Législation algérienne
La loi n°90-11 du 21 avril 1990 relative aux relations de travail dans son article 15 dispose que «l’âge minimum requis pour un recrutement ne peut en aucun cas être inférieur à 16 ans, sauf dans le cadre de contrats d’apprentissage établis conformément à la législation et à la réglementation en vigueur. Par ailleurs, le travailleur mineur ne peut être recruté que sur présentation d’une autorisation établie par son tuteur légal.

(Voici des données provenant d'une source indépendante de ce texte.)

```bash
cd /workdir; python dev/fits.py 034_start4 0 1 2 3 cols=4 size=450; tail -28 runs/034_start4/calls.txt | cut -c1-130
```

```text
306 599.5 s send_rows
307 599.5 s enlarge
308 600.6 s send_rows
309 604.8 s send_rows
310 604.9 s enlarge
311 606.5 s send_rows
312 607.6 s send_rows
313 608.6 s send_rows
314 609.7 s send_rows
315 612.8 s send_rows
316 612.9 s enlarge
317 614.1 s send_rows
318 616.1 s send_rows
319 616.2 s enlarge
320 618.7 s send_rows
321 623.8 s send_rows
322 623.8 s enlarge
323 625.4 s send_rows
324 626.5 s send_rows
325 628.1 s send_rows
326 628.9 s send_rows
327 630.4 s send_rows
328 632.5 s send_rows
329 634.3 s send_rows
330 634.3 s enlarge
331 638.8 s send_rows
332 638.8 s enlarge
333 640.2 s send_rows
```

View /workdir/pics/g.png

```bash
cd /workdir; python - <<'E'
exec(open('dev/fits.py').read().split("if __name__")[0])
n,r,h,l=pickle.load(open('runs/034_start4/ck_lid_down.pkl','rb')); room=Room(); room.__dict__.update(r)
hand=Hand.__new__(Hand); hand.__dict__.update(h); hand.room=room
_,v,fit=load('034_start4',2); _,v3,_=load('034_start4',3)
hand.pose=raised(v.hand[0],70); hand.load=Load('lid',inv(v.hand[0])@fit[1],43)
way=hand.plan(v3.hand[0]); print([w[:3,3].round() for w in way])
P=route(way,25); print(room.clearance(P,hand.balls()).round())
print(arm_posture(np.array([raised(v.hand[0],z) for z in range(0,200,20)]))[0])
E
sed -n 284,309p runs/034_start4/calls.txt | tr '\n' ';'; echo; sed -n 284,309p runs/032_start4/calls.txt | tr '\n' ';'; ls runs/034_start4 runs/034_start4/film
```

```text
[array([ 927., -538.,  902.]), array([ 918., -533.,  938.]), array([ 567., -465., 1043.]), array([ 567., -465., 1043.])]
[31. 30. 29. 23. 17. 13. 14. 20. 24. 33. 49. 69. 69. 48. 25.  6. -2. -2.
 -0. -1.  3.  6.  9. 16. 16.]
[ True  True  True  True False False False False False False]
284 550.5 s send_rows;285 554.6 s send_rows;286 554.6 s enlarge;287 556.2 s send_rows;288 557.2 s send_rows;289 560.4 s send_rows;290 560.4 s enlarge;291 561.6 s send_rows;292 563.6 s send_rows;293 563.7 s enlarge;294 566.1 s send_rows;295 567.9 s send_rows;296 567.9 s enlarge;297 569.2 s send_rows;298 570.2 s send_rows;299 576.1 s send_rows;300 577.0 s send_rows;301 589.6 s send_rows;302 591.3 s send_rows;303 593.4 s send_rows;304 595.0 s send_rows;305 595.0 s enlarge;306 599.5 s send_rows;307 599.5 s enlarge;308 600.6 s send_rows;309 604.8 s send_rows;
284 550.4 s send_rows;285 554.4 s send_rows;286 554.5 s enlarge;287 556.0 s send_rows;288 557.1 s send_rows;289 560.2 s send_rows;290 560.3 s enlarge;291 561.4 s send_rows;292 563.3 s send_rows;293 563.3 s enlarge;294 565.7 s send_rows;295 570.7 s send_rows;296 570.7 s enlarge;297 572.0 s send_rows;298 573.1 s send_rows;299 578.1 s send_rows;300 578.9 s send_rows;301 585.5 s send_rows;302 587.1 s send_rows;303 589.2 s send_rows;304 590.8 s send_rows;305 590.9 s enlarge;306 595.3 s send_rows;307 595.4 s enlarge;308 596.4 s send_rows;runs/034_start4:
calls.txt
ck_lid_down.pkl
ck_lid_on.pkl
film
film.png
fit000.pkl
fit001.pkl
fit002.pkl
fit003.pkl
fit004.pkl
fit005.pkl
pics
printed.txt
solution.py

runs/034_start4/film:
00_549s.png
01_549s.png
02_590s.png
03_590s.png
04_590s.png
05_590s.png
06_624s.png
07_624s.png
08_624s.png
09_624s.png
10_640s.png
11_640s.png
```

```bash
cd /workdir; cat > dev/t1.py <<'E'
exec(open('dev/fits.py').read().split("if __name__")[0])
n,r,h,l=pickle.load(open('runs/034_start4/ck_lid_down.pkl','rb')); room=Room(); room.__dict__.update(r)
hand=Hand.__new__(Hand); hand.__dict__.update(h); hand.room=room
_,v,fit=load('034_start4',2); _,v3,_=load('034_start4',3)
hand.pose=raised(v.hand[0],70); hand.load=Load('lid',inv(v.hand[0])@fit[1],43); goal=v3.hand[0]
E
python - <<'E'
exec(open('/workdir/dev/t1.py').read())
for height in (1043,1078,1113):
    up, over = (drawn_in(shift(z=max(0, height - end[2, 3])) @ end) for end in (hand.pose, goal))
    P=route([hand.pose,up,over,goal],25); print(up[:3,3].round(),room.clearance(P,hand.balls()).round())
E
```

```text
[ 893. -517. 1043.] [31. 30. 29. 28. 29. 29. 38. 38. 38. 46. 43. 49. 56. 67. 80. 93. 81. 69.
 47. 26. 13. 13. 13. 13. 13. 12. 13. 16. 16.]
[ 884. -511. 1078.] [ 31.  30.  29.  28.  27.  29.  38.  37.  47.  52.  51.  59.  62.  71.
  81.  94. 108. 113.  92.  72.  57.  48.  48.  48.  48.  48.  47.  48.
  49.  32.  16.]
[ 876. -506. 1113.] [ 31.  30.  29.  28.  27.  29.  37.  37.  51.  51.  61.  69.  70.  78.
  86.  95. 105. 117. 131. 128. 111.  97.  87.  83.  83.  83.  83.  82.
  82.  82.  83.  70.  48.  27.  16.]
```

En outre, le travailleur mineur âgé de 16 à 18 ans ne peut être employé à des travaux dangereux et insalubres nuisibles à sa santé ou préjudiciables à sa moralité». Par ailleurs, la loi n°88-07 du 26 janvier 1988 relative à l’hygiène, à la sécurité et à la médecine du travail prévoit que «outre les apprentis, les travailleurs âgés de moins de 18 ans sont soumis à une surveillance particulière». C. B.

PROJET DE CODE DE TRAVAIL
La mouture sera prête au niveau de la commission

Le projet de nouveau code de travail sera prêt avant la fin de l’année en cours «uniquement» au niveau de la commission chargée de son élaboration. Une précision médiatique du ministre du Travail et de la Sécurité sociale, Tayeb Louh , selon lequel, «la commission est en train de finaliser son travail». Un projet qui introduit le réexamen à la hausse des dispositions pénales du travail relatives au non-respect de l’âge légal à l’emploi. C. B.